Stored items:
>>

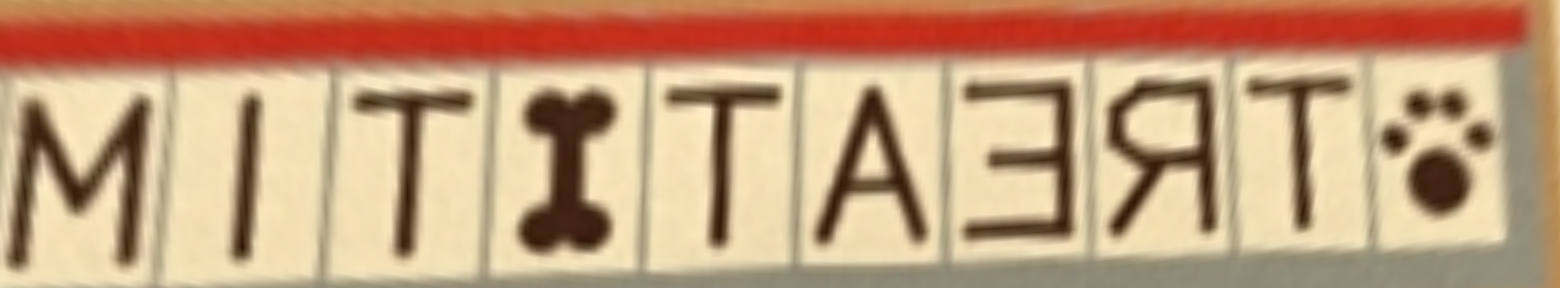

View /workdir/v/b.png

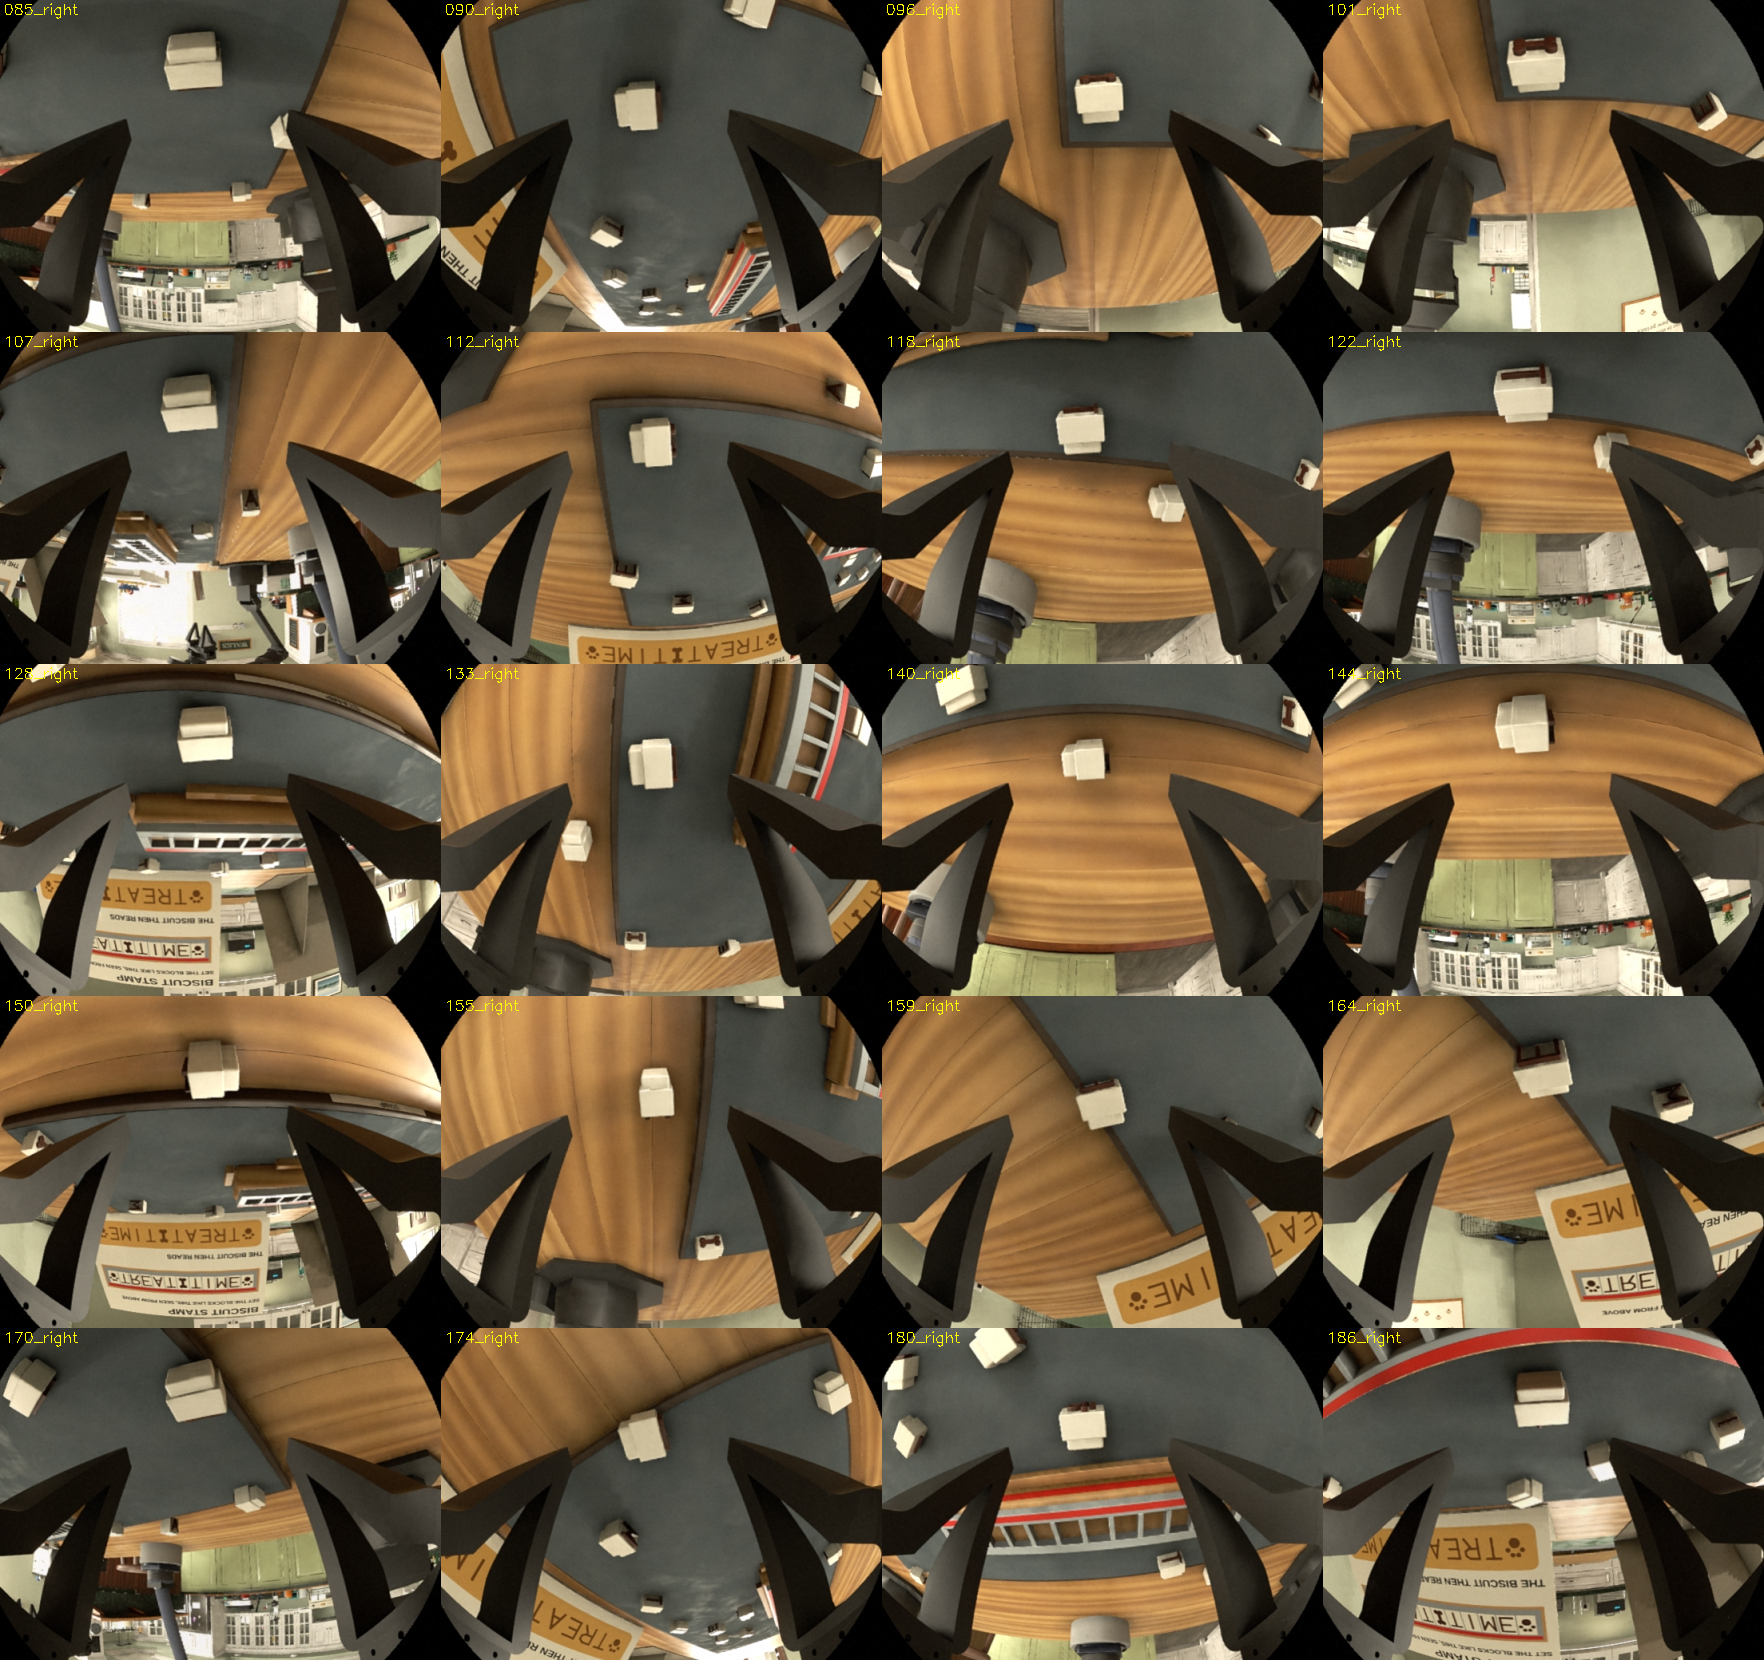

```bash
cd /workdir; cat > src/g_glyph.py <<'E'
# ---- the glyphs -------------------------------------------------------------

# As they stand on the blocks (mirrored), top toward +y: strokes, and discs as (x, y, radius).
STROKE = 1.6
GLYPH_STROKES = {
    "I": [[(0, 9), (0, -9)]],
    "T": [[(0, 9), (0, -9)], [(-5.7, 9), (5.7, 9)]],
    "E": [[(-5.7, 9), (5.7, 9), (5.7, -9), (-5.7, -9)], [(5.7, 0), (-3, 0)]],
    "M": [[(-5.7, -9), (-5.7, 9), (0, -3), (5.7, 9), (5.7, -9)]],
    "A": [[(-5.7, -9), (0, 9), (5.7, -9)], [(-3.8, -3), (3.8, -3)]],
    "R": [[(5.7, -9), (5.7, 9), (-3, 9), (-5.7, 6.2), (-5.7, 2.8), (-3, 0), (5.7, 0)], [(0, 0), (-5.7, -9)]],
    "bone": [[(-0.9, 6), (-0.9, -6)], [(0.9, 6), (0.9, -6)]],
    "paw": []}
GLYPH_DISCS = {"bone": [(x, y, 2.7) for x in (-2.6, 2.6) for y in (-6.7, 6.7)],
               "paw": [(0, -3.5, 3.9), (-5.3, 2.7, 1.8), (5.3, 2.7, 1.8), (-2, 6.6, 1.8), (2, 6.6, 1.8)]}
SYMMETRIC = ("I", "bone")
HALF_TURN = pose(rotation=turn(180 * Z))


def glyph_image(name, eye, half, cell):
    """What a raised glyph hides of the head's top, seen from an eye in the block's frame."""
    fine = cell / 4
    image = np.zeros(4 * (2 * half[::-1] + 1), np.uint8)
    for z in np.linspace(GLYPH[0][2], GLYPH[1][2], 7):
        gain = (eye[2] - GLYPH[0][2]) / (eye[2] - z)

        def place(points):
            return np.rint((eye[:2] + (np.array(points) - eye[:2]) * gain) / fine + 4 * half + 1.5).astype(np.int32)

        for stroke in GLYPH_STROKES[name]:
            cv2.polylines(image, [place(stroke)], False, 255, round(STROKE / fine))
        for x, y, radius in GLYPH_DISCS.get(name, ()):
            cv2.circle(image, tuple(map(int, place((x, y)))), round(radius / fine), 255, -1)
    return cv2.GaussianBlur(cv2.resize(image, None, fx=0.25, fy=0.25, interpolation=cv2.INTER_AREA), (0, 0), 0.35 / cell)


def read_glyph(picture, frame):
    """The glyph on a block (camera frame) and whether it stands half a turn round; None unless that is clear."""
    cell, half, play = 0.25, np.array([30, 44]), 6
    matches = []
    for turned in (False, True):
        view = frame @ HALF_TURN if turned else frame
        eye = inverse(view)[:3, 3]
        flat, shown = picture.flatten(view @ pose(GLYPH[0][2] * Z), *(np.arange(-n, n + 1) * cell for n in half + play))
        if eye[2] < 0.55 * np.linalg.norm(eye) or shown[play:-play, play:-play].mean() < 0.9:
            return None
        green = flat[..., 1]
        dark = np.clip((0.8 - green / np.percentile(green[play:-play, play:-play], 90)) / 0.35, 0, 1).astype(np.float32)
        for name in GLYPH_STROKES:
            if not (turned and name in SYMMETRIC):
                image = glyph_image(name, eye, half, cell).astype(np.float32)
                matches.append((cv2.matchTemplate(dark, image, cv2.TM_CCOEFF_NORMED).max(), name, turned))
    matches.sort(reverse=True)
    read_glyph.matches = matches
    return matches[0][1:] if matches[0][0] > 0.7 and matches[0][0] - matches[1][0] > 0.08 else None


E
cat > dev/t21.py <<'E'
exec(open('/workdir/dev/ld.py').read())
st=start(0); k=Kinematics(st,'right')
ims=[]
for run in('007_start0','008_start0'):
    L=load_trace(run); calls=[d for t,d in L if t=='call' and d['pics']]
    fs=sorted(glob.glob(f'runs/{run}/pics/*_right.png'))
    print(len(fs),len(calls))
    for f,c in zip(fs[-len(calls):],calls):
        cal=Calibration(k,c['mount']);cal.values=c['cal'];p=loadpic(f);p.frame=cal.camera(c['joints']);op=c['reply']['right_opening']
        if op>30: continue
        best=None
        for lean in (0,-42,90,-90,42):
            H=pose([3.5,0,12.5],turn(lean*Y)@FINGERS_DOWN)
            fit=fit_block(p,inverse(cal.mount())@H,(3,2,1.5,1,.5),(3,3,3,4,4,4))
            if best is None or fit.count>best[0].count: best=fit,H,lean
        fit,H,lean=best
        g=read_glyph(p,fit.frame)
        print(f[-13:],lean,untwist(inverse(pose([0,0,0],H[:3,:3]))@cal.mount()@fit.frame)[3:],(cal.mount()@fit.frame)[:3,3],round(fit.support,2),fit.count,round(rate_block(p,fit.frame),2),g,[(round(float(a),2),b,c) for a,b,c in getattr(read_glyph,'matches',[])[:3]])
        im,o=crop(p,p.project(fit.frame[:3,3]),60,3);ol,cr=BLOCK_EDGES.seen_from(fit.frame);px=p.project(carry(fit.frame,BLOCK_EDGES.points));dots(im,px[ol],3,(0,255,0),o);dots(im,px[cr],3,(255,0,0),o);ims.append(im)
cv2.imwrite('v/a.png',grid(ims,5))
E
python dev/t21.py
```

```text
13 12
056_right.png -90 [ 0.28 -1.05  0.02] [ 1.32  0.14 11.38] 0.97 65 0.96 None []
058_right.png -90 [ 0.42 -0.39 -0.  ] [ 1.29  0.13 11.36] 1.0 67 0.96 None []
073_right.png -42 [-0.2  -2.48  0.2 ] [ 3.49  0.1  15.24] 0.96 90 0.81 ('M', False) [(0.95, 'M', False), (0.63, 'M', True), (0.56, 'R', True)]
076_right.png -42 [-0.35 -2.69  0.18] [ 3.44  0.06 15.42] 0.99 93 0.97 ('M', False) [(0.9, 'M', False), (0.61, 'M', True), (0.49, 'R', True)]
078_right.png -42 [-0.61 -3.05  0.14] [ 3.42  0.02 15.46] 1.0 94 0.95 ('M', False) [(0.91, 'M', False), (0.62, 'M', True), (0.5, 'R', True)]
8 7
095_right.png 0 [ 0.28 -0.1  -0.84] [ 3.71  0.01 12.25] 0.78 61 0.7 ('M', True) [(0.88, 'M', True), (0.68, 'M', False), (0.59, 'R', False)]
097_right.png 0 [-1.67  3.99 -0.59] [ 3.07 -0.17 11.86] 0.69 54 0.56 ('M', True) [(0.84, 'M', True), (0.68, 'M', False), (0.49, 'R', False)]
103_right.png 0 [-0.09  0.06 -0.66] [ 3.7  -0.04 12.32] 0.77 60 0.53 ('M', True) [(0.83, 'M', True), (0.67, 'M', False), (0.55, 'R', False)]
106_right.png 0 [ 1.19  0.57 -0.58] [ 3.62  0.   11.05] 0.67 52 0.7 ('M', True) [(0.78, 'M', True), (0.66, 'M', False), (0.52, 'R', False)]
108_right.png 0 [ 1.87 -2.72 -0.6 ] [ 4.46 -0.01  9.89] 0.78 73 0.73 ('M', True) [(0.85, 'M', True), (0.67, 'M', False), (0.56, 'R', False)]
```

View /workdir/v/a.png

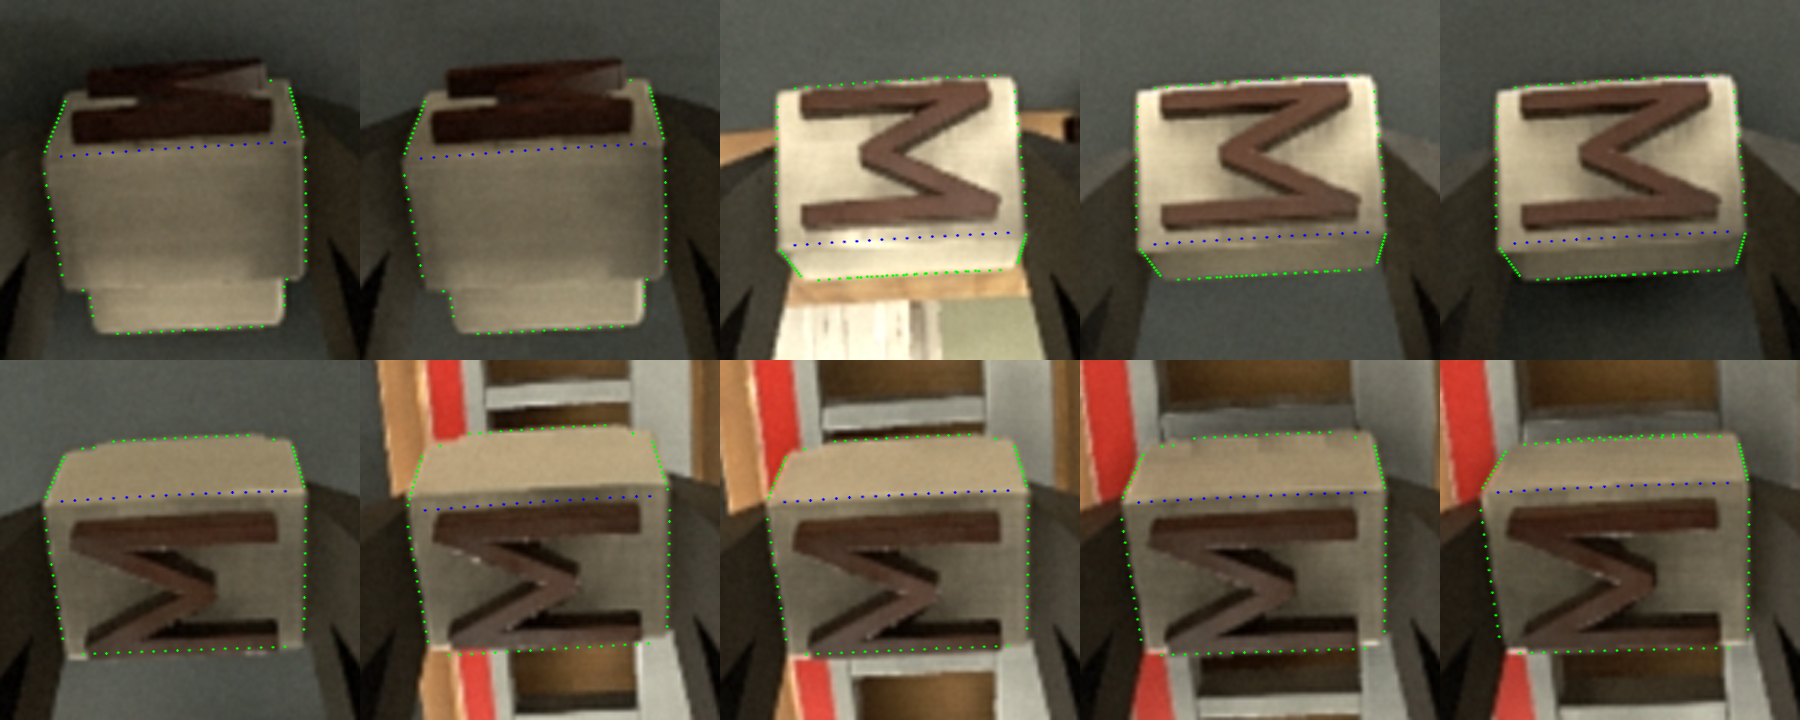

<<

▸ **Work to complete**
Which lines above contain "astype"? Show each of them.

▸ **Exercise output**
            return np.rint((eye[:2] + (np.array(points) - eye[:2]) * gain) / fine + 4 * half + 1.5).astype(np.int32)
        dark = np.clip((0.8 - green / np.percentile(green[play:-play, play:-play], 90)) / 0.35, 0, 1).astype(np.float32)
                image = glyph_image(name, eye, half, cell).astype(np.float32)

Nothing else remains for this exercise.